GGV Managing Partner Hans Tung and Principal Robin Li were drawn to Swimply for many of the same reasons that Mayfield was.
For Li, the prospect of giving people easier and more private access to outdoor spaces is huge.
“This is the country club reinvented and even revolutionizing what the YMCA will be like in the future,” she said. “At most of these places, there are so many restrictions on what you can wear, and what you can do. There are so many hurdles to book a place, even in your local neighborhood.”
The fact that Swimply has so many repeat users is evidence of how easy the experience is, in her view.

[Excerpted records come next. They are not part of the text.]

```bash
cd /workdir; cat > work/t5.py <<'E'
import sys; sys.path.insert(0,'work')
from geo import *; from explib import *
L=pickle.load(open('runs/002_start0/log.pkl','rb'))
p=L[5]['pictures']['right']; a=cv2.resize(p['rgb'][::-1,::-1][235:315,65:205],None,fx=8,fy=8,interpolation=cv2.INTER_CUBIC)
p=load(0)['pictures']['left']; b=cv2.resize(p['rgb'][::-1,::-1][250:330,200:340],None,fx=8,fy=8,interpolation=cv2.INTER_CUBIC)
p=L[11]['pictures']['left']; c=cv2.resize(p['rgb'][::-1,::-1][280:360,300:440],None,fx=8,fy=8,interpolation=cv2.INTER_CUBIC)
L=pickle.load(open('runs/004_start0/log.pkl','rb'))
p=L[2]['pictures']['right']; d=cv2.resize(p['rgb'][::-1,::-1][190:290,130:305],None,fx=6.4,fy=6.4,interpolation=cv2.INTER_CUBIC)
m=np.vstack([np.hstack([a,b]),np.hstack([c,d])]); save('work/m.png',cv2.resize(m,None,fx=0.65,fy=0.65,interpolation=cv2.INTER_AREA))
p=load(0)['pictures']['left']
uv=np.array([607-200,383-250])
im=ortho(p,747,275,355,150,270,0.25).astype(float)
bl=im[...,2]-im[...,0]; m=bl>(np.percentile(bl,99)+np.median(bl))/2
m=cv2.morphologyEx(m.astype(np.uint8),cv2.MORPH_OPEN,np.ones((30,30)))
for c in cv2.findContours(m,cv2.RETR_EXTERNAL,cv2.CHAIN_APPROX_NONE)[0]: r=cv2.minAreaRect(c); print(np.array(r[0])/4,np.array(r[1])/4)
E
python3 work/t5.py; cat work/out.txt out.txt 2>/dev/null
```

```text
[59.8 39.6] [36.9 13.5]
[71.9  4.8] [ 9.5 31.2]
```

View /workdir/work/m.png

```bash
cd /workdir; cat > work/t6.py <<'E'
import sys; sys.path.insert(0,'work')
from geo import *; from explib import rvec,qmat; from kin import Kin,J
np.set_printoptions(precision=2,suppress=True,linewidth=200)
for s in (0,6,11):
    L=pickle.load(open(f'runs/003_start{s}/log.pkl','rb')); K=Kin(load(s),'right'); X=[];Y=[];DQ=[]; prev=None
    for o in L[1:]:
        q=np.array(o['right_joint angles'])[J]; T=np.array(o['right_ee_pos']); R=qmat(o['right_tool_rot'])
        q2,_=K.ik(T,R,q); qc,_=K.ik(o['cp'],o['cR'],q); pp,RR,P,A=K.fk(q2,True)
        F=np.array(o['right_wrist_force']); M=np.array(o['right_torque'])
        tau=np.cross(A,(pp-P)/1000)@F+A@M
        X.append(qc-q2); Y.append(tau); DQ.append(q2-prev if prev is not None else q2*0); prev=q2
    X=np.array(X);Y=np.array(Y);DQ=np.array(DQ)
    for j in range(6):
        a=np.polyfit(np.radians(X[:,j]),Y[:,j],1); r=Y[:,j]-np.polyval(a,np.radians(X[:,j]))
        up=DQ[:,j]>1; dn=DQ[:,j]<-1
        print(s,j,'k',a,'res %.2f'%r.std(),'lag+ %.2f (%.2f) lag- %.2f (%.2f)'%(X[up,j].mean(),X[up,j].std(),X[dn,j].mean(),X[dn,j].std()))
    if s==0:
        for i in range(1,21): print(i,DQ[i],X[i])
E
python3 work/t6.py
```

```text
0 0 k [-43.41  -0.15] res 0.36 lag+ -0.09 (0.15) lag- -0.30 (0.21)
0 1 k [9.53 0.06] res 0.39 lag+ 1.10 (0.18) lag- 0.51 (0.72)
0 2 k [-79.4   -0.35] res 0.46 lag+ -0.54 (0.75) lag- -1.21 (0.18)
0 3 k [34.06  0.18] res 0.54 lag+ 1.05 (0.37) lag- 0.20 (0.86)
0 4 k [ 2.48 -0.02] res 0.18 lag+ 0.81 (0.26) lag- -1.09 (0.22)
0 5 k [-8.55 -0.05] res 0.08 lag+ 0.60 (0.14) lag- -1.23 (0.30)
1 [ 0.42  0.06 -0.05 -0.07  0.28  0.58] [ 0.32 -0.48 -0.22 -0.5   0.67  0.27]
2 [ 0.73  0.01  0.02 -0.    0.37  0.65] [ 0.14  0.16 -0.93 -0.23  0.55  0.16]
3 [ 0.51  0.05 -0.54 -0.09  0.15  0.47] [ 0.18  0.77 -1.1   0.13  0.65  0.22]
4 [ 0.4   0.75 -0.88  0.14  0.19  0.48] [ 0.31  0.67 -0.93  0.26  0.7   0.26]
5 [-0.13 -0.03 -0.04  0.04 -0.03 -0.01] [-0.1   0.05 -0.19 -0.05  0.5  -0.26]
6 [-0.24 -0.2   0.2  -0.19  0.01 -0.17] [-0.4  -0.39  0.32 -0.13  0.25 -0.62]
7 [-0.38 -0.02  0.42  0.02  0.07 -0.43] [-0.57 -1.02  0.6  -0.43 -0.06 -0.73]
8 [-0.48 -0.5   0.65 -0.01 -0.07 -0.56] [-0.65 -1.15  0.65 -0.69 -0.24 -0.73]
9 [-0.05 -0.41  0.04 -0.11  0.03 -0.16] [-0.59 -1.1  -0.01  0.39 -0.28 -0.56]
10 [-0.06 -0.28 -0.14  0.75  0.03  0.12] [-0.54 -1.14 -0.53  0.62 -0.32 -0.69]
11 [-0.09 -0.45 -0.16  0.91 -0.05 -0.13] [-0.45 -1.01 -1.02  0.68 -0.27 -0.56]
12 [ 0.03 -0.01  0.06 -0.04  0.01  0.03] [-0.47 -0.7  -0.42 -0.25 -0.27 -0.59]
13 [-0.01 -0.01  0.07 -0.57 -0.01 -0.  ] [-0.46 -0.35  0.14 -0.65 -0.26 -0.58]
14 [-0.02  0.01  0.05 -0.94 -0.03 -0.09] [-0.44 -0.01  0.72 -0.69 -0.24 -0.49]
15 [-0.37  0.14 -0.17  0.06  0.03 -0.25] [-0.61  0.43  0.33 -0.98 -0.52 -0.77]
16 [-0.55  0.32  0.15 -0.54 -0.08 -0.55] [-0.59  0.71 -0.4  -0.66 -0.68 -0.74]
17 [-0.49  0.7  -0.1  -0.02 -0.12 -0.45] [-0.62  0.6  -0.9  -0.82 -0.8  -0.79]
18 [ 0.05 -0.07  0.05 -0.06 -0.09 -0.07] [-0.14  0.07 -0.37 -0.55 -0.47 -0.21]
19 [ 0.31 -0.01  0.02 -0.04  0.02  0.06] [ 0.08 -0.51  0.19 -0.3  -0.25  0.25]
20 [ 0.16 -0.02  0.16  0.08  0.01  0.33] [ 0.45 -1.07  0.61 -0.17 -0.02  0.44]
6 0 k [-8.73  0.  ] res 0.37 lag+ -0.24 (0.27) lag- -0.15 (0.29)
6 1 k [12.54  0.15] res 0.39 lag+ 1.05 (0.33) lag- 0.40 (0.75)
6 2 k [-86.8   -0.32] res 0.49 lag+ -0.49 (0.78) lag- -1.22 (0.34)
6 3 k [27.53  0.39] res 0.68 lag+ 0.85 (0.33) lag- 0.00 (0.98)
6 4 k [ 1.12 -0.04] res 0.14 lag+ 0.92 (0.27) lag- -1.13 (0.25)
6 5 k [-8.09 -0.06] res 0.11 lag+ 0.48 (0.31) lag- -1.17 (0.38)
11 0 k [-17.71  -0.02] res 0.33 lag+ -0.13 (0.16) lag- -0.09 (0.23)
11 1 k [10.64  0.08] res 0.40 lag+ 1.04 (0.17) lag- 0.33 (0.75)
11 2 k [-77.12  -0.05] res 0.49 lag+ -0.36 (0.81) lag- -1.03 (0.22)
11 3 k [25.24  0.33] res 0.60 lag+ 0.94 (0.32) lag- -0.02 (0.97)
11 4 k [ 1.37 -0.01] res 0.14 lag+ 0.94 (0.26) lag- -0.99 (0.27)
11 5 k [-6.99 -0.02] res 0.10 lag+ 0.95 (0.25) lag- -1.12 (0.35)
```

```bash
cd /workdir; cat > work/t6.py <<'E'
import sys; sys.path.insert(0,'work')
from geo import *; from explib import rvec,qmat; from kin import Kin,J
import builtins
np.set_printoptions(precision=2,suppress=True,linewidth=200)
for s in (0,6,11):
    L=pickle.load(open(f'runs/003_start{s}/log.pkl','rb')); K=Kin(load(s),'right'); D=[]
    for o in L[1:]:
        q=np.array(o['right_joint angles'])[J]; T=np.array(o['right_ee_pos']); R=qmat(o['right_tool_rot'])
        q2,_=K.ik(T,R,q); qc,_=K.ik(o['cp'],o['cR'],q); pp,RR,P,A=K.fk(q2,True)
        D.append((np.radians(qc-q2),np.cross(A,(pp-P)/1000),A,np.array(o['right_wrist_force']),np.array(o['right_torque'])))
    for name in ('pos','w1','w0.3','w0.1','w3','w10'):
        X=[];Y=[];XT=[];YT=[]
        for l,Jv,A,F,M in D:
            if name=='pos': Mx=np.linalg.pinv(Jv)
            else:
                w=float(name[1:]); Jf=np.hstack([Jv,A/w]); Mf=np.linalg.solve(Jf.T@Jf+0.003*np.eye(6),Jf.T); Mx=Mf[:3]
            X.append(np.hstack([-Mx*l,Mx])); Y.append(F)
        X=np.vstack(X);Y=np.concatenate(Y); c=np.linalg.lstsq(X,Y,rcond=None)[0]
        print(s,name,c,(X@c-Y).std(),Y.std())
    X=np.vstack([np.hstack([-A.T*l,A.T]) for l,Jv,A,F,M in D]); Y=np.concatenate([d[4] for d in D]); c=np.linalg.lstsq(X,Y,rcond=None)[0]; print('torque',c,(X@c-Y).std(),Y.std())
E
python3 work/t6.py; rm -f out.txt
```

Tung sees a number of parallels between Airbnb and Swimply’s models. But one big difference, he points out, is the frequency at which people travel compared to going swimming or merely spending time outdoors.
“Swimming is more everyday use and a higher frequency of usage, which makes the platform extremely interesting,” he told TechCrunch.
For hosts too, this can be more lucrative, since you are able to rent the same space more than once a day, multiple times a week.
“Frequency usage is a lot higher than any travel site,” he said. “So like TikTok and Poshmark, Swimply is allowing more everyday people to monetize, and empowering more merchants.”